No ha faltado quien remarque la cercanía de los textos de Cegarra al estilo de la poesía pura de Juan Ramón Jiménez, pues a menudo tiene ese juego con la prosa y el verso libre, con la transmisión de las esencias sin artificio, con lo claro y lo directo del concepto atemporal. La inclusión de su pasión por la química en sus composiciones literarias es sin duda otra característica propia y a la vez inusitada en la tradición —«En planos de ágata y cuchillos de acero se equilibran—también— los sentimientos»—. Y, más que eso, los versos de toda su obra dialogan en continuo eco sobre los hermanos perdidos —como si de una extremidad se tratase—, cuya ausencia abre una brecha en la cosmovisión de la autora, desgarrada por un silencio que en primera instancia será portador de la soledad terrena —«el silencio es una pupila inmensa, / sin mirada»—, para más tarde evolucionar a limbo existencial de una mística sencilla y cotidiana —«Navego en el silencio / hacia un supremo destino»—, hasta alcanzar en la senectud el anhelo de reencuentro y partida —«el silencio me cerca»; «callar es mi destino»—. No hay en el tono elegíaco de María un llanto melodramático y desmedido, sino un anhelo de trascendencia a través de la poesía y la introspección en búsqueda de una voz que palpe y examine cuál ha sido el daño ante la pérdida —«¿Es más fuerte el silencio que la voz?»—, una voz que repasa los eventos cotidianos buscando el acople de una ausencia insumisa —«tu pastilla de jabón / quedó sin terminar»—, un anhelo que ya desde sus primeras composiciones se refleja en el silencio, pero que conforme transcurren los años va adquiriendo un matiz místico de quien sabe que su espera es finita y trae consuelo, pero que arde en la desesperanza del tiempo —«el mío queda, / sostenido, amargo»—. María se comunica con ese silencio-ausencia, silencio-Dios, silencio-soledad, silencio-muerte, silencio-esperanza, y sitúa en este el punto de encuentro entre dos mundos, percibiéndose como en sus versos poco a poco y con serenidad, se va perdiendo no el gusto por el terrenal, sino el sentido de la propia existencia desmembrada —«estoy circundada, oprimida por la limitación. No existe el espacio. Los pies junto a la tierra, la cabeza pegada al cielo»—. La obra de María Cegarra, si bien es exigua, nada tiene que envidiar a esos otros nombres de grandes sombras de nuestra cultura, y desde aquí mando un reclamo para ponerla en valor o, al menos, para darla a conocer a quien no lo hiciese todavía.
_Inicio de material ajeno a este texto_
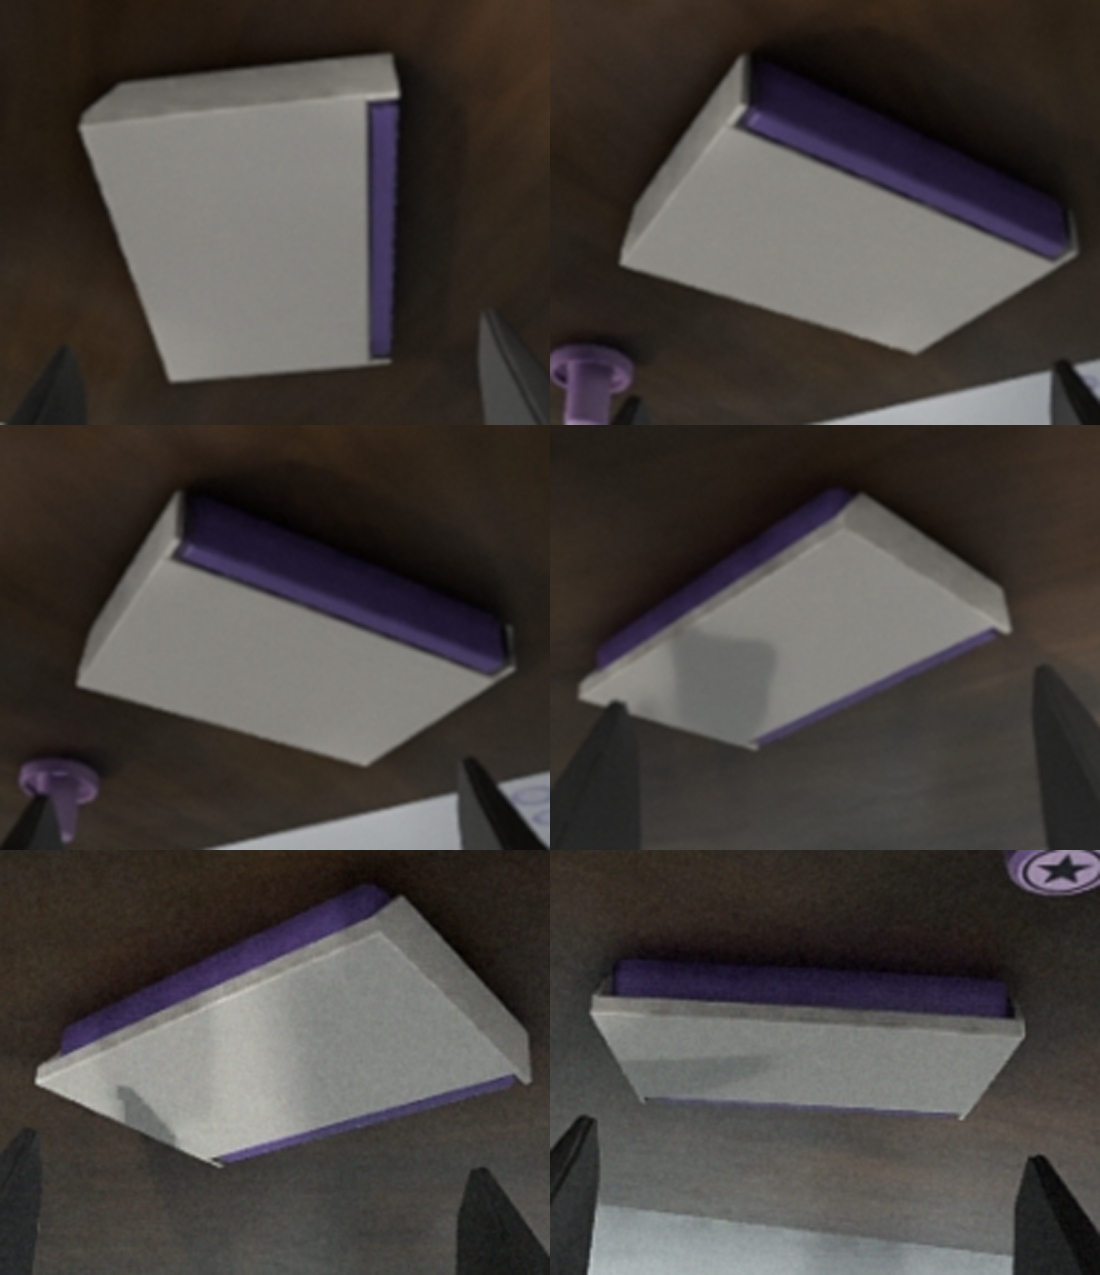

«Ahora que estás en la verdad
acércame el lenguaje de tu ausencia.
¿Qué silencio es el tuyo que se abisma y envuelve,
me pregunta y escucha?
Todo lo que vivo se abrasa y deshace
por respuesta.
Dame emoción, palabras y belleza
para un poema
que tu secreto alcance».
Nota: Para las obras más tempranas he utilizado la fantástica edición de Fran Garcerá, mientras que para su obra póstuma he utilizado el original.